Mizo women wear elegant full-sleeved dresses and the most common among them is a three piece Churidar-kurta-dupatta set, called ‘Puan’. On special occasions like festivals or weddings, women wear a long, chequered skirt with a colorful shirt, called ‘Puanchei’. The long skirts are vertically embroidered in colorful threads. Mizo women are also seen sporting beautiful headgear made of brass and colorful cane, decorated with items like porcupine quills and parrot feathers.


An important part of Nagaland’s cultural attire is ‘Naga shawls’. Shawls are often considered as a badge of honor, and are gifted to aged and experienced people. Women of Nagaland usually dress in skirts which are, again, different from one tribe to another, and are known by different names as well. 

The popular types of Ao skirts include ‘Azu Jangnup Su’ with red and yellow-black stripes; ‘Ngami Su’ is a fishtail skirt and ‘Yongzujangau’ is a cucumber seed skirt which is woven in red threads on a black base.

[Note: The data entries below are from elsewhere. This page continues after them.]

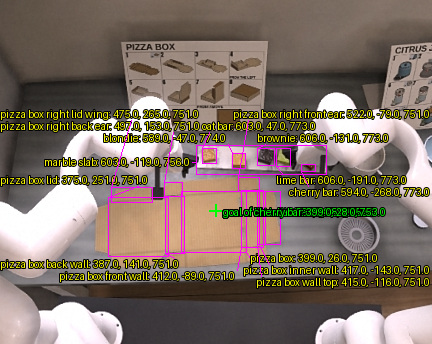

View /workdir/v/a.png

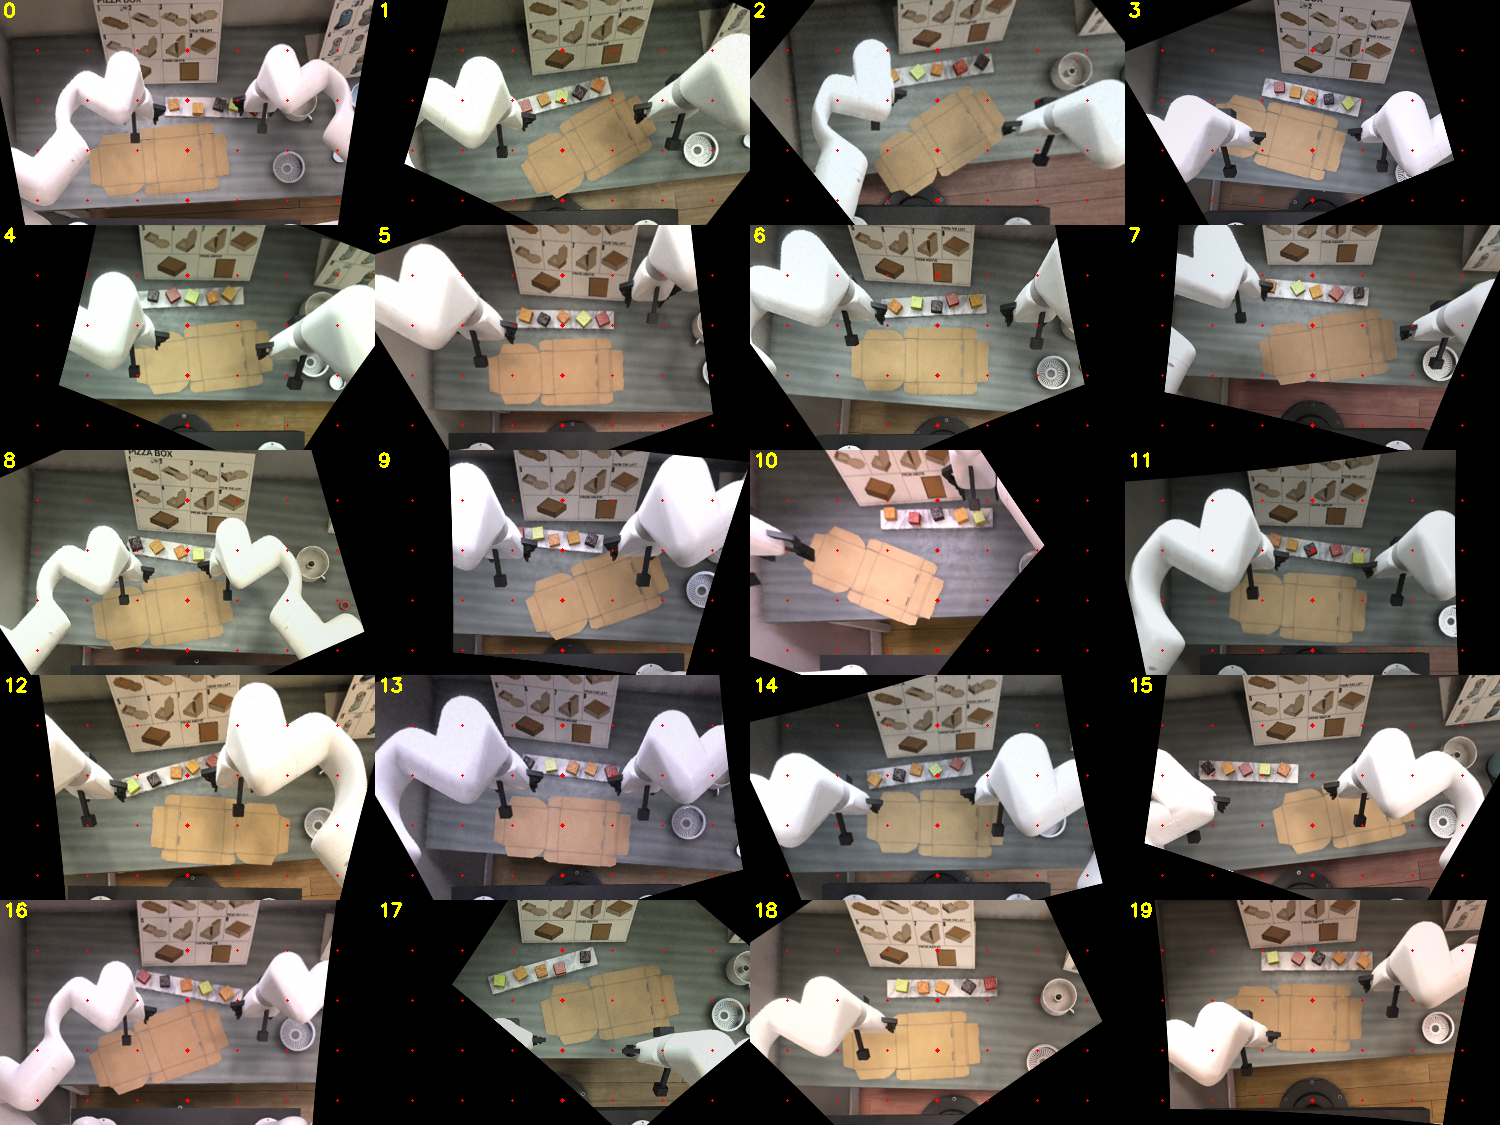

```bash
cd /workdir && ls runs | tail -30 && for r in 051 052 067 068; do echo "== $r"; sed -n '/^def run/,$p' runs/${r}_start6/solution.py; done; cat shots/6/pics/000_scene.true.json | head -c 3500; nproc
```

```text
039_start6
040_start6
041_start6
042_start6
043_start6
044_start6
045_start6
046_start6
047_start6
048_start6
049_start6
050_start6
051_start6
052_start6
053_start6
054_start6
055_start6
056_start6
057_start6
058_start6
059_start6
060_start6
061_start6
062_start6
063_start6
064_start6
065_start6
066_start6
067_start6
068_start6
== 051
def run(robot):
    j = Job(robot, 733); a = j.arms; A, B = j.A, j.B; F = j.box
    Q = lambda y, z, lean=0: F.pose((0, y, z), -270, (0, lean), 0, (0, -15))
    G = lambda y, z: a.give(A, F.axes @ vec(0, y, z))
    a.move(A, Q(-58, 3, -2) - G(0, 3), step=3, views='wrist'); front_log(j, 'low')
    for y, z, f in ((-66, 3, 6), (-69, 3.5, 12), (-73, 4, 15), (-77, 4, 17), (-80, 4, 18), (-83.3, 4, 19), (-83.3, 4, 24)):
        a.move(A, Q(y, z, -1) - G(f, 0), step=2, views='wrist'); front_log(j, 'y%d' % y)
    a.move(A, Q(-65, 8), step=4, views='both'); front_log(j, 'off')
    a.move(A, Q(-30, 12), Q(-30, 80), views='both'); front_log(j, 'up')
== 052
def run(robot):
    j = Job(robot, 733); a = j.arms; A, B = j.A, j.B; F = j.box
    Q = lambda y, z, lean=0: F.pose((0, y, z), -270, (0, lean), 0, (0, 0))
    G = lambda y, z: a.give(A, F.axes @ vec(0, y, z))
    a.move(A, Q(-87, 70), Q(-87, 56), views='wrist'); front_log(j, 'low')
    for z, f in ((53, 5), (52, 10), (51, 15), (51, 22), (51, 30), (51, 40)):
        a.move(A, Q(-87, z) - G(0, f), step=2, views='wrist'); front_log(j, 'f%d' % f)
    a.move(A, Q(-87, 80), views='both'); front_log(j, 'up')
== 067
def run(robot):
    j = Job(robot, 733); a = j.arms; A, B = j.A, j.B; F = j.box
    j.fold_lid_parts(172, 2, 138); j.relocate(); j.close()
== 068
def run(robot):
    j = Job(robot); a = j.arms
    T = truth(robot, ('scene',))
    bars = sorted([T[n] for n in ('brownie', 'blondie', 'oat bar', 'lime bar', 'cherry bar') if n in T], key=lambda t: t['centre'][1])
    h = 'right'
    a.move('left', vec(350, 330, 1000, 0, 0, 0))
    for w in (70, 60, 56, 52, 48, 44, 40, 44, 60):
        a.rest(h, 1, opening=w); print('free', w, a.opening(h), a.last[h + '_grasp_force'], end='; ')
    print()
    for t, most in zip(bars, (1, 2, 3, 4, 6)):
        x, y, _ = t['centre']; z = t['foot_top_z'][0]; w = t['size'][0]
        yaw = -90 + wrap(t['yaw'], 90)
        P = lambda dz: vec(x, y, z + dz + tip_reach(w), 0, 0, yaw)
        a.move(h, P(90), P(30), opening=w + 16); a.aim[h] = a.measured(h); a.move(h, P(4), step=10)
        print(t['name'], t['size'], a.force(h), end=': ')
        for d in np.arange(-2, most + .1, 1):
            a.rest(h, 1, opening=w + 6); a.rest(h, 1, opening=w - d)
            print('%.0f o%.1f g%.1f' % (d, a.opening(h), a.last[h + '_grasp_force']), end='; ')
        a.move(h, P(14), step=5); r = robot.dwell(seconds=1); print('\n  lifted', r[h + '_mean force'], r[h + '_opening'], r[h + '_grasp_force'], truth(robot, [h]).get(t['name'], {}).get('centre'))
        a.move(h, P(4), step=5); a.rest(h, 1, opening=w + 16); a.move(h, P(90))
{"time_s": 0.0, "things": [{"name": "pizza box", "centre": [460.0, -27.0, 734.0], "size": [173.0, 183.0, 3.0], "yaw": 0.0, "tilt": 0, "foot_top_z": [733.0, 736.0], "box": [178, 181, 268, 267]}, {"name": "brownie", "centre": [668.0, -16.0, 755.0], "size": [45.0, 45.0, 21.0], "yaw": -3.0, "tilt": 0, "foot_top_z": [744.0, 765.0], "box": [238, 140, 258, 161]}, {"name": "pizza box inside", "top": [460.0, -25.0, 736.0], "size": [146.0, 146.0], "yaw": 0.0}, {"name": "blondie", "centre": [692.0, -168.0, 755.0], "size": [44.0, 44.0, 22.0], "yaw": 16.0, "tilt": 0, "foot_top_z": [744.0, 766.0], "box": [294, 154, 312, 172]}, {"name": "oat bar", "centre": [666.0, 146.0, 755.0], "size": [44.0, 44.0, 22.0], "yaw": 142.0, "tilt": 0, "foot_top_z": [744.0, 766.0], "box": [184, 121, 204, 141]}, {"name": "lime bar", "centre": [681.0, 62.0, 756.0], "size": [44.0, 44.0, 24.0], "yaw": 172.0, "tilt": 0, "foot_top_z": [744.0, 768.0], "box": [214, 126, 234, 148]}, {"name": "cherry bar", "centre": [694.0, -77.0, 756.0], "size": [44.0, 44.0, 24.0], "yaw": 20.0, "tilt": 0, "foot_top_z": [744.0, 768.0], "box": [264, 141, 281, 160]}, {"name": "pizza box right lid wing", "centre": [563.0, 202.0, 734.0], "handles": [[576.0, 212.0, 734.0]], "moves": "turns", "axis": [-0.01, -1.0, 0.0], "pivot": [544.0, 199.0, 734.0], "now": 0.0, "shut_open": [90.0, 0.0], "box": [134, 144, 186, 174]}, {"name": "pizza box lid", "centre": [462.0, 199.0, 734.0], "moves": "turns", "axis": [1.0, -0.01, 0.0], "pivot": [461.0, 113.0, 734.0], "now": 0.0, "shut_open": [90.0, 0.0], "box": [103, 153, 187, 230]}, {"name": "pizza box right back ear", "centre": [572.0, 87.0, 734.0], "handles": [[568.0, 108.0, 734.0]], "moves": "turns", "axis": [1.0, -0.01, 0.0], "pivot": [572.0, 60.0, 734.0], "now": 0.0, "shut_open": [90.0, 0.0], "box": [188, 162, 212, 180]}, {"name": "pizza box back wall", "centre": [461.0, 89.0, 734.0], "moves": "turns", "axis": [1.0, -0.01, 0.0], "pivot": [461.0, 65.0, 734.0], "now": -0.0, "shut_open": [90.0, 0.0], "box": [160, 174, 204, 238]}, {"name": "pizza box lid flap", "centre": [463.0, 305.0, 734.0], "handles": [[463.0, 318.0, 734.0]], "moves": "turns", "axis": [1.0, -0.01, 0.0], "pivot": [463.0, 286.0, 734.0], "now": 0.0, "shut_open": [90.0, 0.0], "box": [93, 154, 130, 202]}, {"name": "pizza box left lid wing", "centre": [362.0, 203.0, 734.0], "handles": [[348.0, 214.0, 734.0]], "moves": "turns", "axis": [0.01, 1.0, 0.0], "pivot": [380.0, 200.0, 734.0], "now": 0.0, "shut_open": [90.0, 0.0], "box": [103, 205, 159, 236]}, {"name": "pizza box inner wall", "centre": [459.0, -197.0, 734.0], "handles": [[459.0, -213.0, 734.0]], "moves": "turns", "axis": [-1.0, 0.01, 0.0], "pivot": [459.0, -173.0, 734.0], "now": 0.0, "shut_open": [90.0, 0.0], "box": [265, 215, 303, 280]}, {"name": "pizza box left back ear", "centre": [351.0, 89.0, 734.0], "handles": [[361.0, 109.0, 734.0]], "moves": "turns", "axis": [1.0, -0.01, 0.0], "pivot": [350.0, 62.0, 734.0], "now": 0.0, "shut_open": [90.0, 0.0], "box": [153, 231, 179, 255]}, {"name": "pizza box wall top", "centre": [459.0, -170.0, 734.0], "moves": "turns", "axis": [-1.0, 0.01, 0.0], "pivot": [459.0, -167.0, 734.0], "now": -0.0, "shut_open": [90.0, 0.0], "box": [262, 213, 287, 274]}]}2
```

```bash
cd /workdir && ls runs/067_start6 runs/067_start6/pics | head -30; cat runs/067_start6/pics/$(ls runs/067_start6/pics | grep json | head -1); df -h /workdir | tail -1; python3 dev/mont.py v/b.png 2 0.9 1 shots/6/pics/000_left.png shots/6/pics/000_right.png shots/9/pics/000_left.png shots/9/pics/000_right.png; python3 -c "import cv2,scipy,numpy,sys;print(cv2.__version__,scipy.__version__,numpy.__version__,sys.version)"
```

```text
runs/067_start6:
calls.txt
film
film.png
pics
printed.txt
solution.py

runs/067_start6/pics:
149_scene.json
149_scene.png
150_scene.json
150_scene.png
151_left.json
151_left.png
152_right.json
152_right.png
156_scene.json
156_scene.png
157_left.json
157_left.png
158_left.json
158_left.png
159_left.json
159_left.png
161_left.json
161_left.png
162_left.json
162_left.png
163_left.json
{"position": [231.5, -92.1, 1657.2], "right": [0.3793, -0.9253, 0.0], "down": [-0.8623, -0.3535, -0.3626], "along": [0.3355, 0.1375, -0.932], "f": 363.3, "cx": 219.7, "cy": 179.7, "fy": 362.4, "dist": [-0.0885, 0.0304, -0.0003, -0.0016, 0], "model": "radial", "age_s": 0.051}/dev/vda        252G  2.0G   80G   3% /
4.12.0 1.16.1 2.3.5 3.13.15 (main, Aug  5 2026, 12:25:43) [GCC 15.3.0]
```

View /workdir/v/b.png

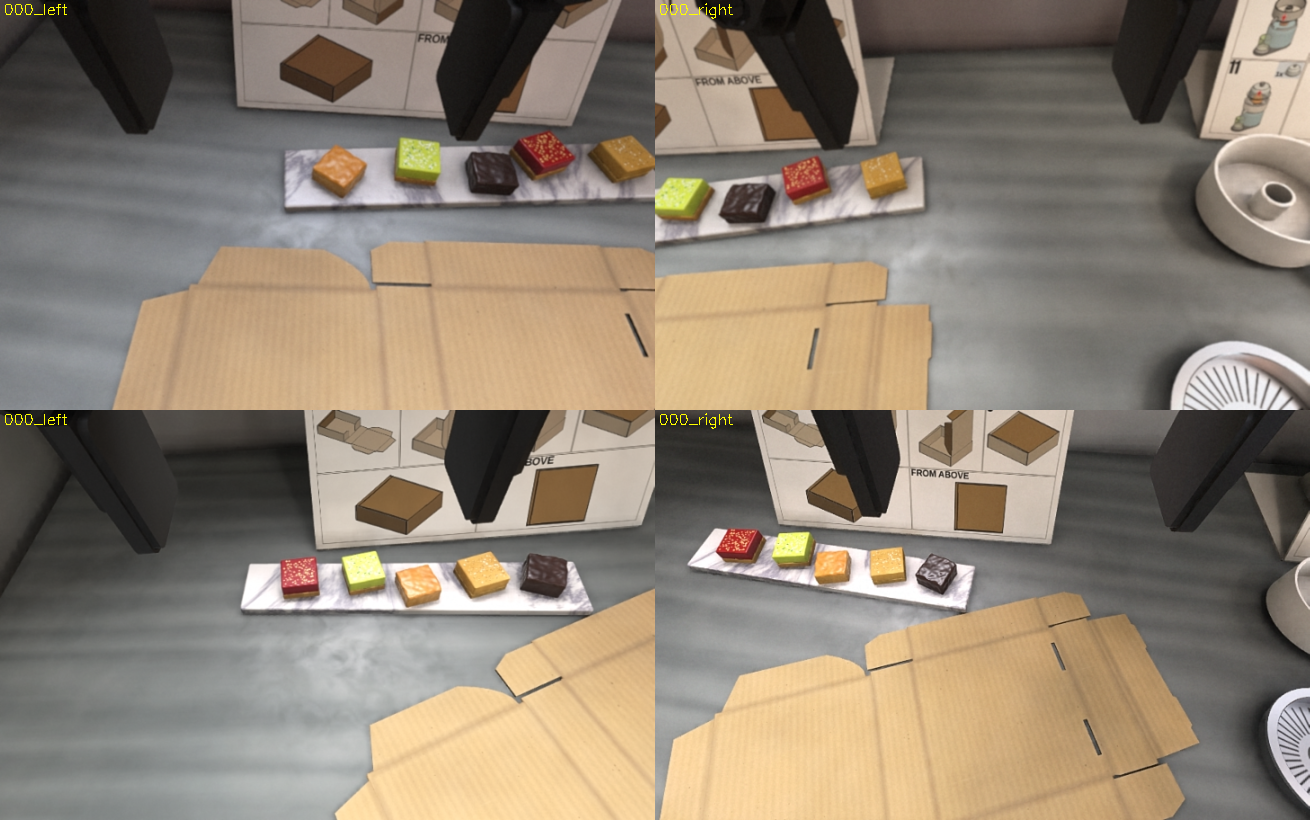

The Angami tribe’s women wear sleeveless tops called ‘Vatchi’ over a white skirt called ‘Pfemhou’ and a petticoat called ‘Neikhro’.


Women belonging to Tripura wear a beautifully woven two-piece called ‘Rinai’ and ‘Risa’. The ‘Risa’ is worn on the upper part of the body while the ‘Rinai’ is wrapped around the waist. These attractive costumes look more beautiful when paired with charming traditional jewelries. 


The traditional dresses of Sikkim shows diversity and exemplifies social and cultural lives of the three main resident communities – the Lepchas, Bhutias and the Nepalis. For the male members of the Lepcha community, the ‘Thokro-Dum’ is the primary outfit. The traditional attire of Lepcha women involves a saree-like garment called ‘Dumvum’. The traditional dress donned by Bhutias is the ‘Bakhu’ which is worn by both men and women. Nepali males love to wear ‘Shurval’, which is a Pyjama with a shirt and a traditional shirt.